Who’s Driving Your Emotions?

When others use our emotions either against us or for their own goals, they are not trustworthy sources of counsel.

God gave us emotions to serve as brakes. Not the gas pedal. But there seems to be a growing epidemic of emotional pedal confusion1 in our world. Then, unironically, people are surprised by the carnage and chaos that results.

Watch out for those who are constantly pressing the gas on your emotions. They are not trying to help you. They are using you. Controlling you. And you should ask yourself why you let them.

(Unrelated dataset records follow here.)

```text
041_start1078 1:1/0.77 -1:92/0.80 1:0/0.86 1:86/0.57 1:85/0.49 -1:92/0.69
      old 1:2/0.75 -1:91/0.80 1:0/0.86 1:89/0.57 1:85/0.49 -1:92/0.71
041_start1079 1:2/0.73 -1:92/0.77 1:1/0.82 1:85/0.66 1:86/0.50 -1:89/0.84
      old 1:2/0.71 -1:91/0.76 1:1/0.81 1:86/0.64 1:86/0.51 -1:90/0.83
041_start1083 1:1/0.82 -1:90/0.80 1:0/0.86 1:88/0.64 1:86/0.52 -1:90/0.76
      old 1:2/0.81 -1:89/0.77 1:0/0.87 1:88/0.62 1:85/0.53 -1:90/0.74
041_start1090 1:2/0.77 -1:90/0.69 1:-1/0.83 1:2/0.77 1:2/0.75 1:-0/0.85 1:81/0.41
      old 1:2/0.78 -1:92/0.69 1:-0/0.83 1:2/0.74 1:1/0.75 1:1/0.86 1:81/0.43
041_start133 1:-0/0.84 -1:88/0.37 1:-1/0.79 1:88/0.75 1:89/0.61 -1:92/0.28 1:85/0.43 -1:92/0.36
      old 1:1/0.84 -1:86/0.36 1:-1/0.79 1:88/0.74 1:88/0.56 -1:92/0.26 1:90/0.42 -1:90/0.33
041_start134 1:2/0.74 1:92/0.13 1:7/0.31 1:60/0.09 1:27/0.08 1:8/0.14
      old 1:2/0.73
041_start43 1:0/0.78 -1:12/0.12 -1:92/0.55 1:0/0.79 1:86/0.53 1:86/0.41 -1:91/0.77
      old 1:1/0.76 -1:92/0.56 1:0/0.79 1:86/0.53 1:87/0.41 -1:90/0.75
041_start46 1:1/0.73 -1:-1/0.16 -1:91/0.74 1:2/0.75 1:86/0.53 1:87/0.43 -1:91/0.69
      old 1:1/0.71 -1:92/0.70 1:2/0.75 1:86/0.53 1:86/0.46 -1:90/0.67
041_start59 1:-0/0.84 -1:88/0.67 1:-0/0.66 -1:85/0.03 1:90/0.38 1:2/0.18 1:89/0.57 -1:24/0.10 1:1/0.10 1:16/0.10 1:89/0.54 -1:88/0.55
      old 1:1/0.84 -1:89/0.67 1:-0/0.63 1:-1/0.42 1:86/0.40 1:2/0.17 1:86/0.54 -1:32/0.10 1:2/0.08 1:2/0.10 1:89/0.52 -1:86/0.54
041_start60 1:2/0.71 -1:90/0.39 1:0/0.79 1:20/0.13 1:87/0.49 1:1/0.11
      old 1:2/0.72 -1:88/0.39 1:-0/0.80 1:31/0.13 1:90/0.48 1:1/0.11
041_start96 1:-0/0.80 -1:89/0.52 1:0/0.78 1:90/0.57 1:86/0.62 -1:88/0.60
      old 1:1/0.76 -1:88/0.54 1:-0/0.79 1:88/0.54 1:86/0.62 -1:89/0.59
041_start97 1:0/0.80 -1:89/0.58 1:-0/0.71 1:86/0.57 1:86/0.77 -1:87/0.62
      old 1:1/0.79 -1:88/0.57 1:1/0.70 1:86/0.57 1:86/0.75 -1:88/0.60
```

What’s worse is those people are doing you a disservice and spiritual harm. When others use our emotions either against us or for their own goals, they are not trustworthy sources of counsel. I will grant that not all people who do this may have malicious or nefarious objectives, but the end will be the same. We have to become more discerning in who we allow that kind of influence in our lives.

This happens in the church. At your workplace. On the news. In your family. And especially on social media. It’s going to happen anywhere two people interact.

But, learning to be a steward of your own heart is the key to becoming free from these tactics. It can be challenging to set up healthy barriers. But doing is so is an essential part of growing emotionally and spiritually.

One of the most important disciplines we can cultivate is reflection. Taking the time to think about what is happening in and around your life. Slowing down long enough to make sure you are going where you planned and doing those things that are healthy and good.

When we reflect on those moments and events that caused us emotional frustration, we begin to discern how we respond to different stimuli. This is how we grow.

It’s one thing to be passionate. But it’s quite another to have your passions enslaved. And even more dangerous when our passions are used for the purposes of another’s agenda. We can be so passionate about something we can’t actually change we lose sight of who we are in the process. This is a recipe for being deceived and misled.

It’s one thing to be committed to a cause. But it’s quite another to give blind allegiance to anything. Particularly anything that does not provide a path toward forgiveness and reconciliation.

Too many people can no longer tell the difference. Why? Because they have invested too much of themselves into what they are promoting. And no one wants to admit they are wrong. That they may have been misled. Or even manipulated.

When our identity is subsumed into another’s or into a cause, no matter how noble its purported aims, we will become cogs in someone else’s machine. This is not how we are to live our lives. We should not surrender our personhood to anyone or anything. Who we are is a gift from God. To give ourselves in a way that only rightly belongs to God to anyone or anything earthly is a form of idolatry.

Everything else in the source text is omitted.